Israel has profound concerns about security. There are also considerable gaps between the sides on the most sensitive issues, like sovereignty over Jerusalem, with its sacred Jewish, Muslim and Christian sites, and the Palestinian demand for the right of return for refugees of the 1948 war and their descendants, now numbering millions, to their former homes in what is now Israel.
But what Palestinians view as the main obstacle to the realization of the two-state solution is Israel's continued settlement construction in parts of the West Bank and East Jerusalem, strengthening a 40-year-old enterprise that was designed to guarantee a permanent Israeli presence and control.

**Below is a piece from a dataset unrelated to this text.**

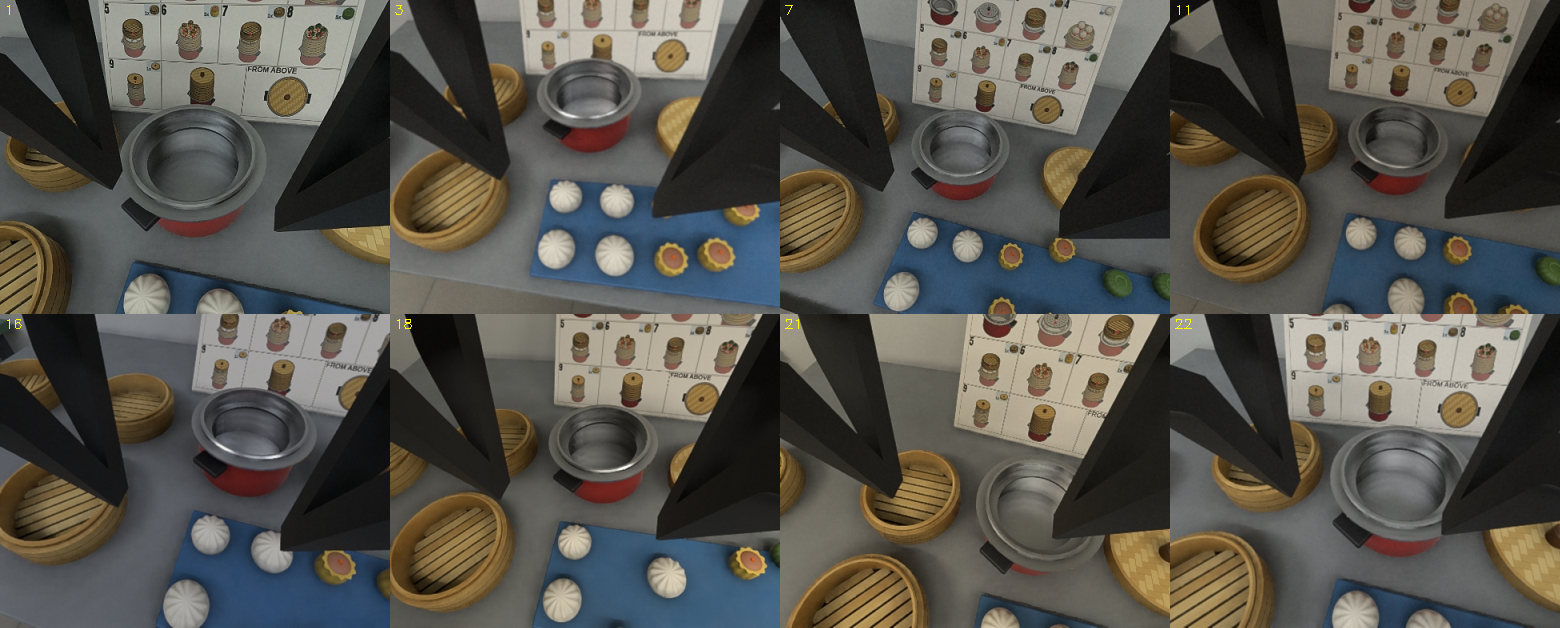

"Where will the Palestinian state rise up?" asked Qaddurah Fares, a grassroots Fatah leader in Ramallah, in an interview this summer. "The Israeli nation is inside us already," he said.
In 2003 Fares signed onto the Geneva Accord, an unofficial blueprint for a two-state deal. "I am still for a two-state solution," he said. "You don't change visions every day. But it is not realistic."
Palestinian public opinion polls show a clear majority still favors a two-state solution and the Fatah establishment remains committed to it, according to Khalil Shikaki, a well-respected political analyst in Ramallah.
But the binational threat of the chief negotiator, Qurei, "gave an indication of where Fatah might go," he said.
Parts of Fatah are already coming over to binationalism, particularly among the frustrated Fatah young guard, now in their mid to late 40s, who are using the reassessment as a way of asserting themselves.
Still, says Mahdi Abdul Hadi, who directs a research institute in East Jerusalem, "Nobody is spelling it out. They are not endorsing it publicly because of the absence of leadership and consensus."
Meanwhile, nobody is willing to put a date on ending the peace process and nothing much has actually changed.
"No one will decide," said Ghassan Khatib, a lecturer in cultural studies at Bir Zeit University in the West Bank. "There is lots of debate, but few new ideas or conclusions."
Encapsulating the Palestinian predicament, Fares, the Fatah leader in Ramallah, said that if Israel gave him the choice of a state in the 1967 territories or of living together in peace, "I'd choose the latter. But we don't have the choice, not of this and not of that." - IHT.